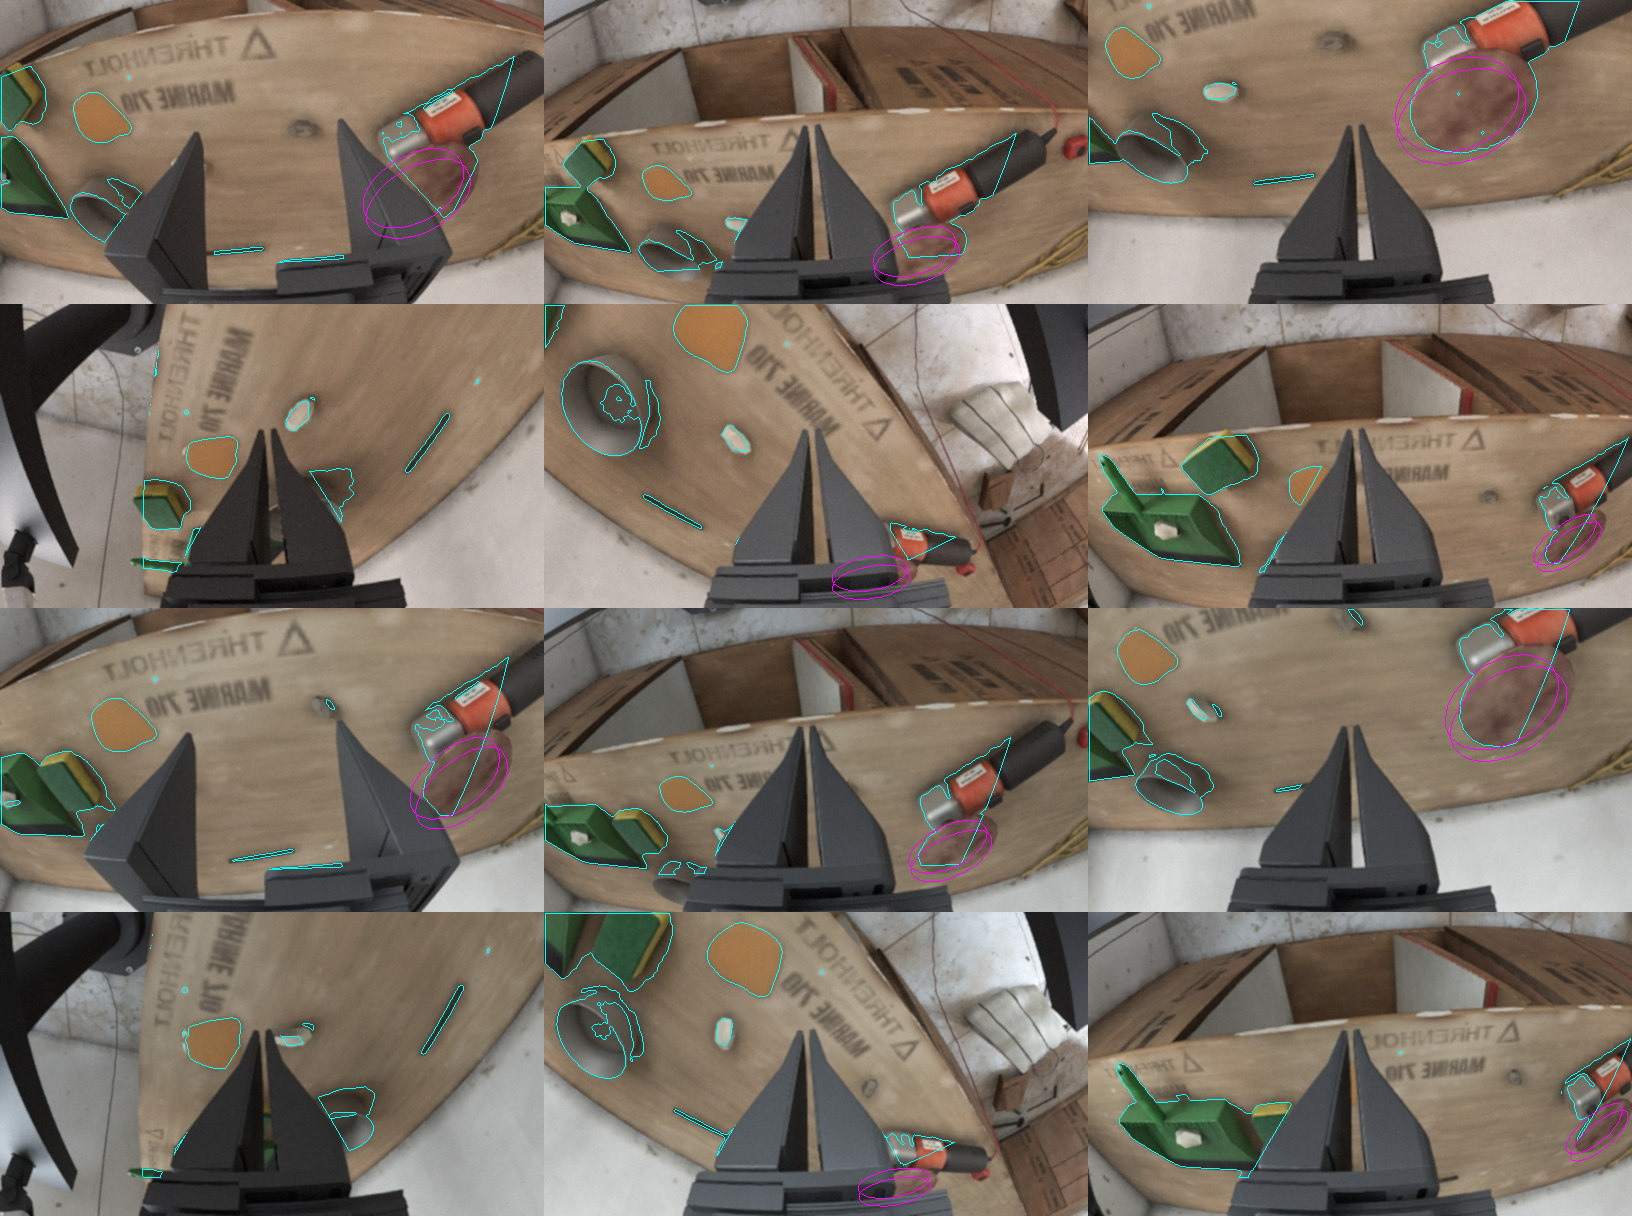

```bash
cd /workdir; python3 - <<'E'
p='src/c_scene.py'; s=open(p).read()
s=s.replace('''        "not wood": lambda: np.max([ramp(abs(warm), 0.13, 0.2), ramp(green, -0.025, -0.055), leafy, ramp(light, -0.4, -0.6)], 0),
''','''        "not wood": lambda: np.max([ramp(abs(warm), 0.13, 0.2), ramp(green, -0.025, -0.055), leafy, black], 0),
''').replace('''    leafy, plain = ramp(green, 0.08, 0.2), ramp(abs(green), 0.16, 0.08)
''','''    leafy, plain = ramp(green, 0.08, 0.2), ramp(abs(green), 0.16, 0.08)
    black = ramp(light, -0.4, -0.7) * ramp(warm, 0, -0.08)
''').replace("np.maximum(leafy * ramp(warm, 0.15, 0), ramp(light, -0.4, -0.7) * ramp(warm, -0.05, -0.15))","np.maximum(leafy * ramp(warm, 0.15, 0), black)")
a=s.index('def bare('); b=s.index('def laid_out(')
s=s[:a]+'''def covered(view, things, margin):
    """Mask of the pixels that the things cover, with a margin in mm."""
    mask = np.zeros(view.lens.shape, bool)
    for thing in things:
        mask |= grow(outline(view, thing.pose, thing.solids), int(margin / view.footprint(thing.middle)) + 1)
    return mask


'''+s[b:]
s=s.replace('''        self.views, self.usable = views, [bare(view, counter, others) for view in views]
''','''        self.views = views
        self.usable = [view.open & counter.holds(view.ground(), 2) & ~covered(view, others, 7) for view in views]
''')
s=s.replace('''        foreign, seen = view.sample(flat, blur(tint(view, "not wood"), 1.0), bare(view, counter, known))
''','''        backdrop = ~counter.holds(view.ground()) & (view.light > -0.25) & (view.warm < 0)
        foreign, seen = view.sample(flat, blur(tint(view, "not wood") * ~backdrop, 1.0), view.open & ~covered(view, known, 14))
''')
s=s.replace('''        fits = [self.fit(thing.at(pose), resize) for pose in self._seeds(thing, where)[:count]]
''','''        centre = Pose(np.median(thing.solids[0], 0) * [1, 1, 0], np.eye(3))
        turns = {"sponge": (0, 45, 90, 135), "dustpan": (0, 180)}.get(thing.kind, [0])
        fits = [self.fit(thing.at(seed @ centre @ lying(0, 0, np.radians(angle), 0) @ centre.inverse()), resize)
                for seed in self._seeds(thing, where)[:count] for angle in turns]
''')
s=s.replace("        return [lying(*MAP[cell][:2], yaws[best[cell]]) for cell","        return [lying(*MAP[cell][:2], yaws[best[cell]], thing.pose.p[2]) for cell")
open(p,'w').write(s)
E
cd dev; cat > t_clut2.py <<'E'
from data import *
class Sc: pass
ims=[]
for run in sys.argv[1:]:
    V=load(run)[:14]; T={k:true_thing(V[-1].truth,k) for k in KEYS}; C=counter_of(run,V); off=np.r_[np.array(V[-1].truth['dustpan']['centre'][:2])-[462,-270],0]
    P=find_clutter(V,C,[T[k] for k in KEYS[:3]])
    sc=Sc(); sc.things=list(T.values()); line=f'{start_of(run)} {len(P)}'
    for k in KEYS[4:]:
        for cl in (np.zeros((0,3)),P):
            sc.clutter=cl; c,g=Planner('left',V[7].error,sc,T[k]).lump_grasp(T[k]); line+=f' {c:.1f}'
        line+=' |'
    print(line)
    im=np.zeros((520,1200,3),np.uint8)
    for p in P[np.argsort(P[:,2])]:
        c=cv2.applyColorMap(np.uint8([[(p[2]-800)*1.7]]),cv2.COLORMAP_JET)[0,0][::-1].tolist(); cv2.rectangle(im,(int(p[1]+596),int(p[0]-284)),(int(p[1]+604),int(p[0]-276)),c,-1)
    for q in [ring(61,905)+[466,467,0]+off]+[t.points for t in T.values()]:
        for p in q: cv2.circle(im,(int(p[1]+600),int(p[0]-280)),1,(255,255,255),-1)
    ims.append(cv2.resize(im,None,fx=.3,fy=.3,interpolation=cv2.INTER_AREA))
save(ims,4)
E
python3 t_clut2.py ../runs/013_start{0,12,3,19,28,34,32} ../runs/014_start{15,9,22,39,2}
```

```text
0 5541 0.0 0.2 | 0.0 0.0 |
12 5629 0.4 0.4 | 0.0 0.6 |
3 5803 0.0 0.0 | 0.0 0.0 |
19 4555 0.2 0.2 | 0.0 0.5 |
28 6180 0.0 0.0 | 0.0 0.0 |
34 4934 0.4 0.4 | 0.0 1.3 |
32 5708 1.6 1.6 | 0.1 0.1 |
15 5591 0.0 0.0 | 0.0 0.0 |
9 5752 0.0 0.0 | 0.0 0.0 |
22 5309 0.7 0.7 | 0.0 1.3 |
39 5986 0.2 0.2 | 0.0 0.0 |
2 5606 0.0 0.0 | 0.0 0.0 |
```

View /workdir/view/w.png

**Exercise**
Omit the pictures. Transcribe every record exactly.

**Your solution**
```bash
cd /workdir; python3 - <<'E'
p='src/c_scene.py'; s=open(p).read()
s=s.replace('''        "not wood": lambda: np.max([ramp(abs(warm), 0.13, 0.2), ramp(green, -0.025, -0.055), leafy, ramp(light, -0.4, -0.6)], 0),
''','''        "not wood": lambda: np.max([ramp(abs(warm), 0.13, 0.2), ramp(green, -0.025, -0.055), leafy, black], 0),
''').replace('''    leafy, plain = ramp(green, 0.08, 0.2), ramp(abs(green), 0.16, 0.08)
''','''    leafy, plain = ramp(green, 0.08, 0.2), ramp(abs(green), 0.16, 0.08)
    black = ramp(light, -0.4, -0.7) * ramp(warm, 0, -0.08)
''').replace("np.maximum(leafy * ramp(warm, 0.15, 0), ramp(light, -0.4, -0.7) * ramp(warm, -0.05, -0.15))","np.maximum(leafy * ramp(warm, 0.15, 0), black)")
a=s.index('def bare('); b=s.index('def laid_out(')
s=s[:a]+'''def covered(view, things, margin):
    """Mask of the pixels that the things cover, with a margin in mm."""
    mask = np.zeros(view.lens.shape, bool)
    for thing in things:
        mask |= grow(outline(view, thing.pose, thing.solids), int(margin / view.footprint(thing.middle)) + 1)
    return mask


'''+s[b:]
s=s.replace('''        self.views, self.usable = views, [bare(view, counter, others) for view in views]
''','''        self.views = views
        self.usable = [view.open & counter.holds(view.ground(), 2) & ~covered(view, others, 7) for view in views]
''')
s=s.replace('''        foreign, seen = view.sample(flat, blur(tint(view, "not wood"), 1.0), bare(view, counter, known))
''','''        backdrop = ~counter.holds(view.ground()) & (view.light > -0.25) & (view.warm < 0)
        foreign, seen = view.sample(flat, blur(tint(view, "not wood") * ~backdrop, 1.0), view.open & ~covered(view, known, 14))
''')
s=s.replace('''        fits = [self.fit(thing.at(pose), resize) for pose in self._seeds(thing, where)[:count]]
''','''        centre = Pose(np.median(thing.solids[0], 0) * [1, 1, 0], np.eye(3))
        turns = {"sponge": (0, 45, 90, 135), "dustpan": (0, 180)}.get(thing.kind, [0])
        fits = [self.fit(thing.at(seed @ centre @ lying(0, 0, np.radians(angle), 0) @ centre.inverse()), resize)
                for seed in self._seeds(thing, where)[:count] for angle in turns]
''')
s=s.replace("        return [lying(*MAP[cell][:2], yaws[best[cell]]) for cell","        return [lying(*MAP[cell][:2], yaws[best[cell]], thing.pose.p[2]) for cell")
open(p,'w').write(s)
E
cd dev; cat > t_clut2.py <<'E'
from data import *
class Sc: pass
ims=[]
for run in sys.argv[1:]:
    V=load(run)[:14]; T={k:true_thing(V[-1].truth,k) for k in KEYS}; C=counter_of(run,V); off=np.r_[np.array(V[-1].truth['dustpan']['centre'][:2])-[462,-270],0]
    P=find_clutter(V,C,[T[k] for k in KEYS[:3]])
    sc=Sc(); sc.things=list(T.values()); line=f'{start_of(run)} {len(P)}'
    for k in KEYS[4:]:
        for cl in (np.zeros((0,3)),P):
            sc.clutter=cl; c,g=Planner('left',V[7].error,sc,T[k]).lump_grasp(T[k]); line+=f' {c:.1f}'
        line+=' |'
    print(line)
    im=np.zeros((520,1200,3),np.uint8)
    for p in P[np.argsort(P[:,2])]:
        c=cv2.applyColorMap(np.uint8([[(p[2]-800)*1.7]]),cv2.COLORMAP_JET)[0,0][::-1].tolist(); cv2.rectangle(im,(int(p[1]+596),int(p[0]-284)),(int(p[1]+604),int(p[0]-276)),c,-1)
    for q in [ring(61,905)+[466,467,0]+off]+[t.points for t in T.values()]:
        for p in q: cv2.circle(im,(int(p[1]+600),int(p[0]-280)),1,(255,255,255),-1)
    ims.append(cv2.resize(im,None,fx=.3,fy=.3,interpolation=cv2.INTER_AREA))
save(ims,4)
E
python3 t_clut2.py ../runs/013_start{0,12,3,19,28,34,32} ../runs/014_start{15,9,22,39,2}
```

```text
0 5541 0.0 0.2 | 0.0 0.0 |
12 5629 0.4 0.4 | 0.0 0.6 |
3 5803 0.0 0.0 | 0.0 0.0 |
19 4555 0.2 0.2 | 0.0 0.5 |
28 6180 0.0 0.0 | 0.0 0.0 |
34 4934 0.4 0.4 | 0.0 1.3 |
32 5708 1.6 1.6 | 0.1 0.1 |
15 5591 0.0 0.0 | 0.0 0.0 |
9 5752 0.0 0.0 | 0.0 0.0 |
22 5309 0.7 0.7 | 0.0 1.3 |
39 5986 0.2 0.2 | 0.0 0.0 |
2 5606 0.0 0.0 | 0.0 0.0 |
```

View /workdir/view/w.png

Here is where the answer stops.